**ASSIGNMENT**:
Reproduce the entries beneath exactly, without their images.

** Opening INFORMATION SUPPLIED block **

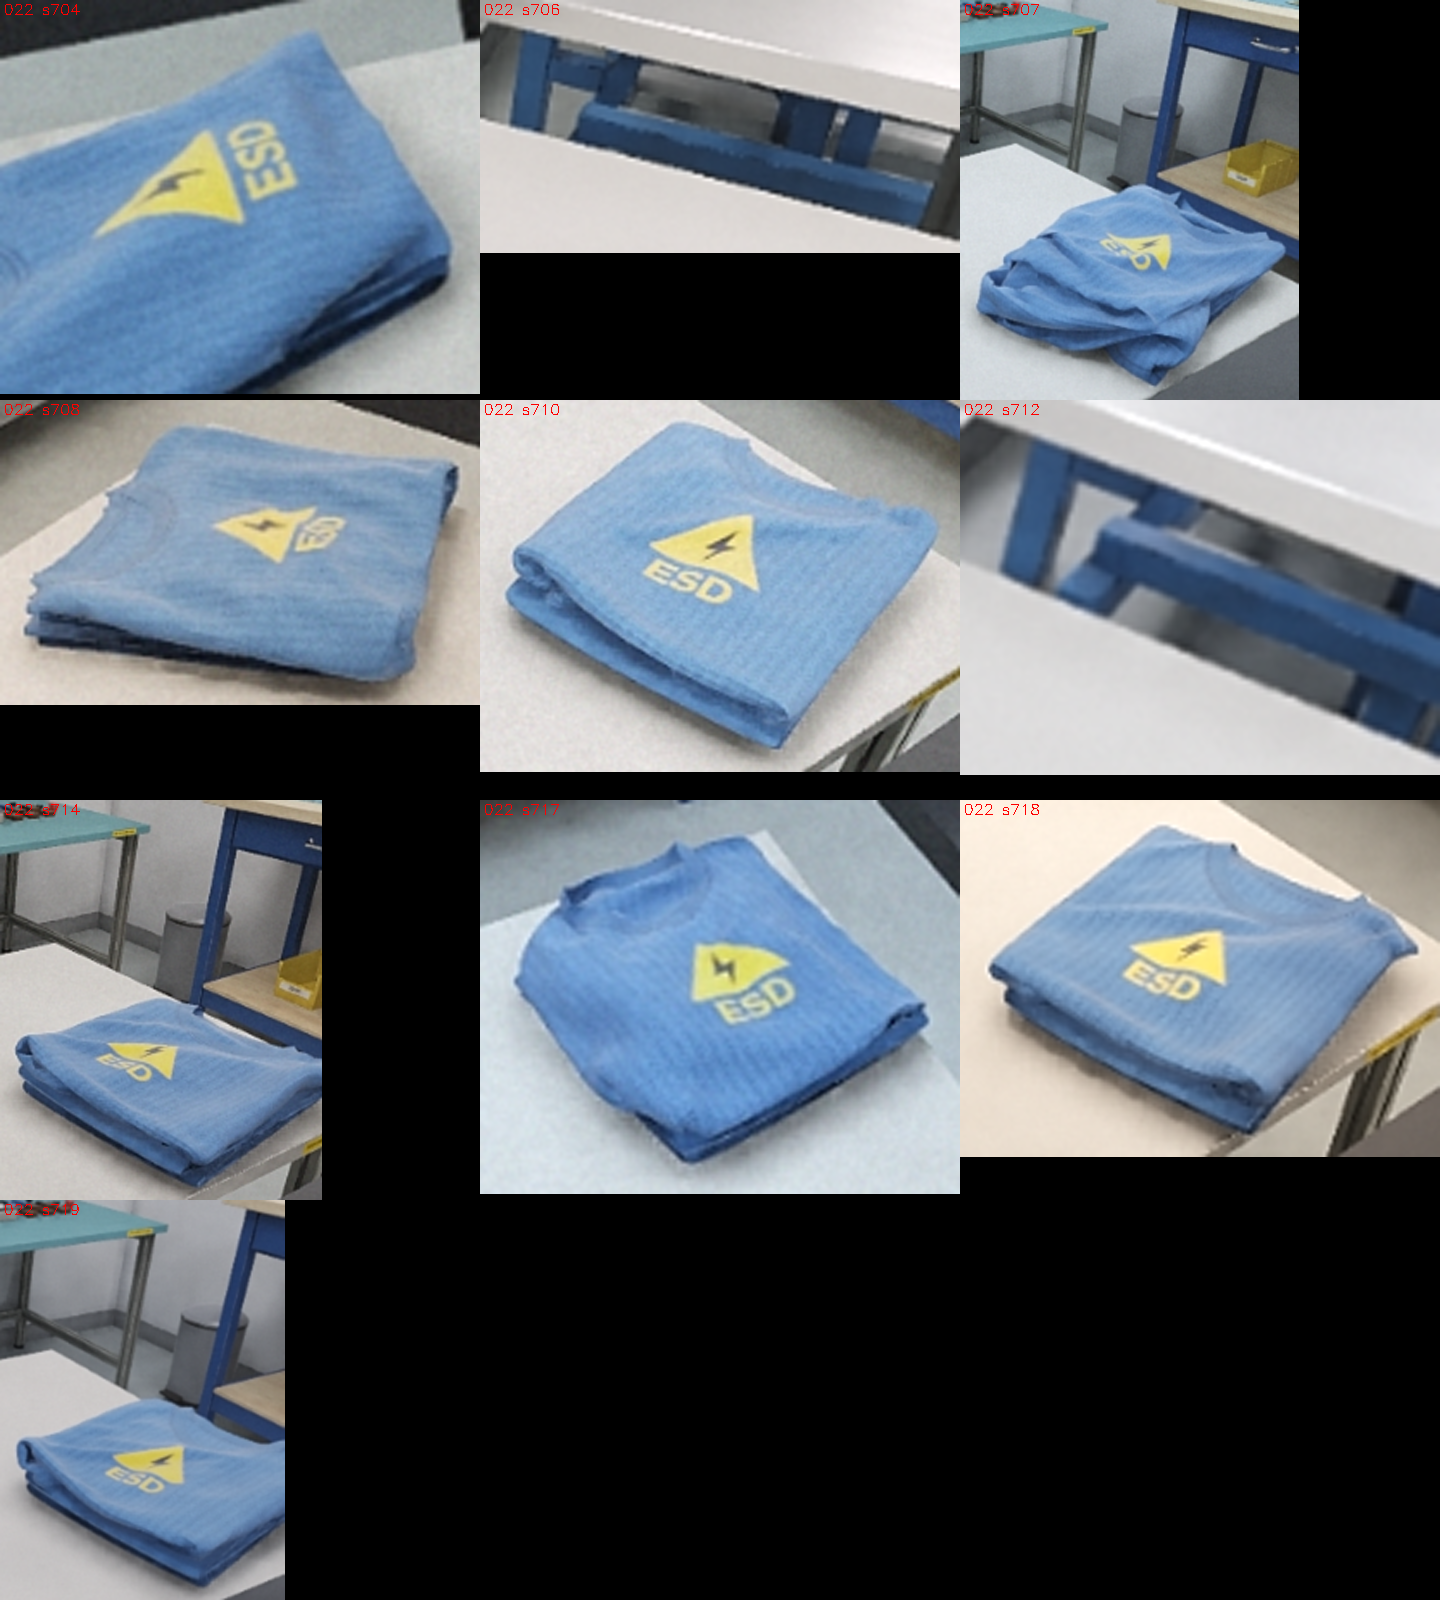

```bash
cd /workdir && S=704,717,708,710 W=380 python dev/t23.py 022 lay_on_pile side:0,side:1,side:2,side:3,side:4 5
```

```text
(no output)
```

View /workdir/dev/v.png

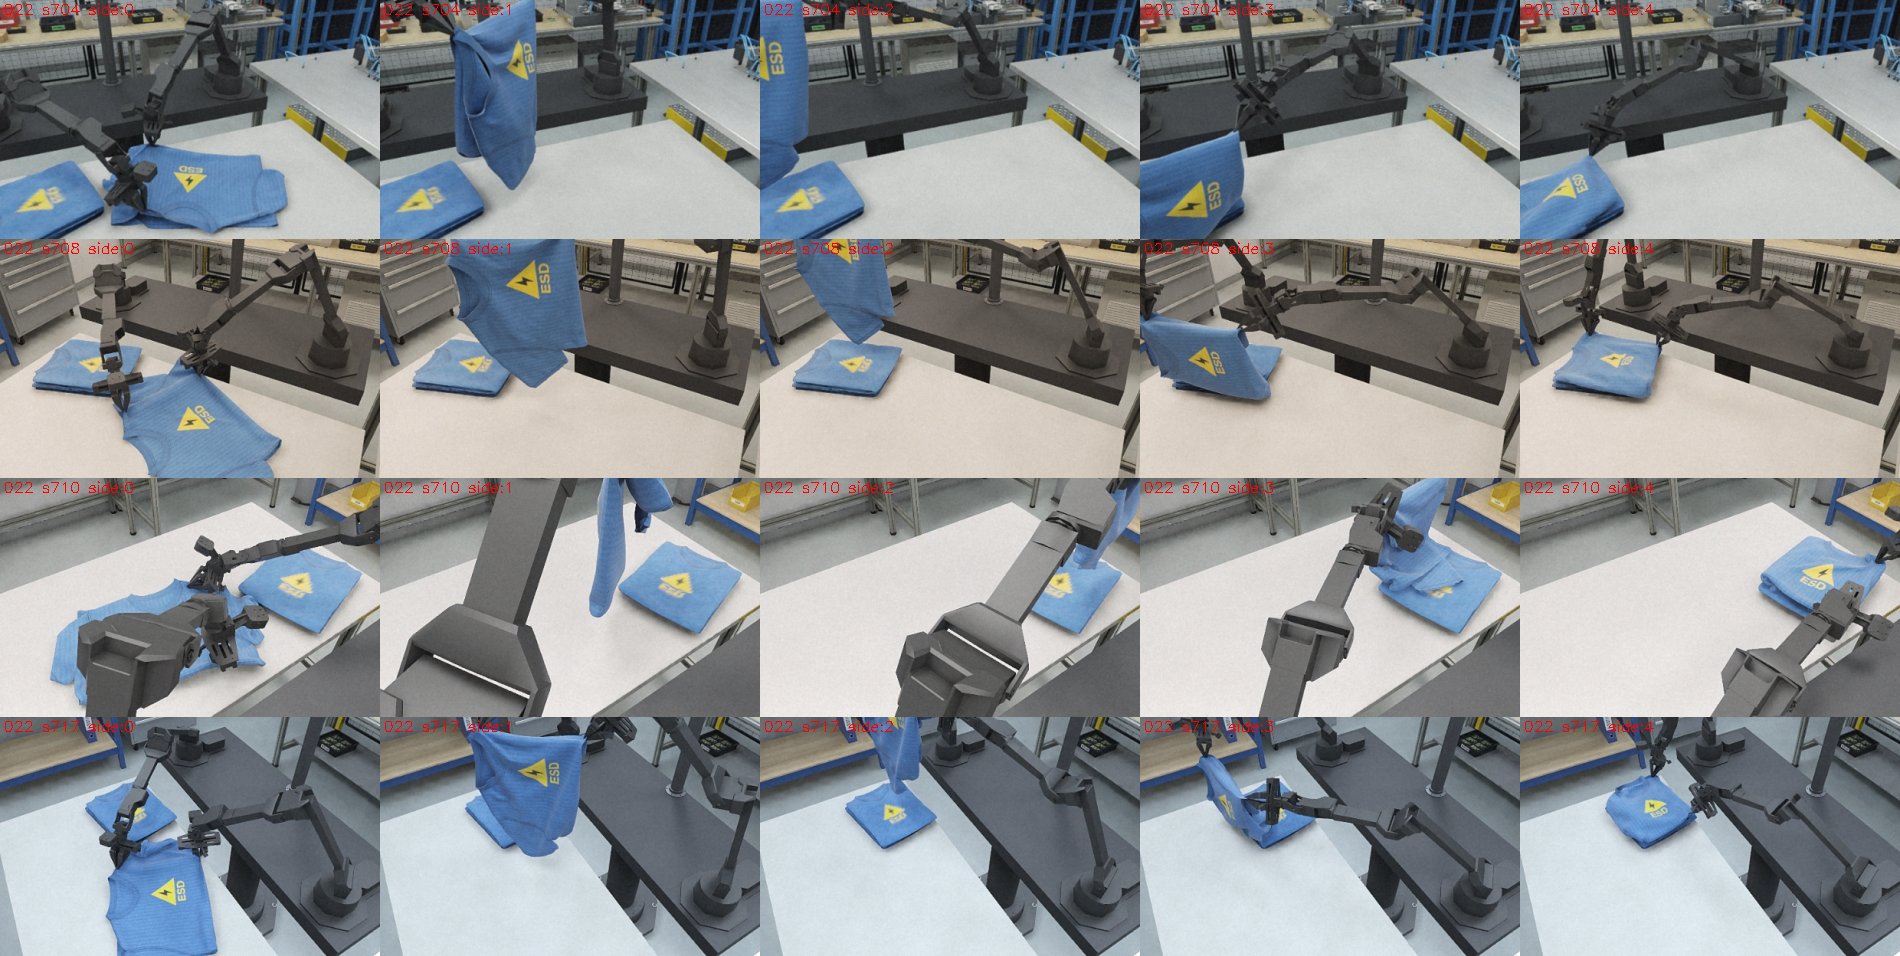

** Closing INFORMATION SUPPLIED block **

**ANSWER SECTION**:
```bash
cd /workdir && S=704,717,708,710 W=380 python dev/t23.py 022 lay_on_pile side:0,side:1,side:2,side:3,side:4 5
```

```text
(no output)
```

View /workdir/dev/v.png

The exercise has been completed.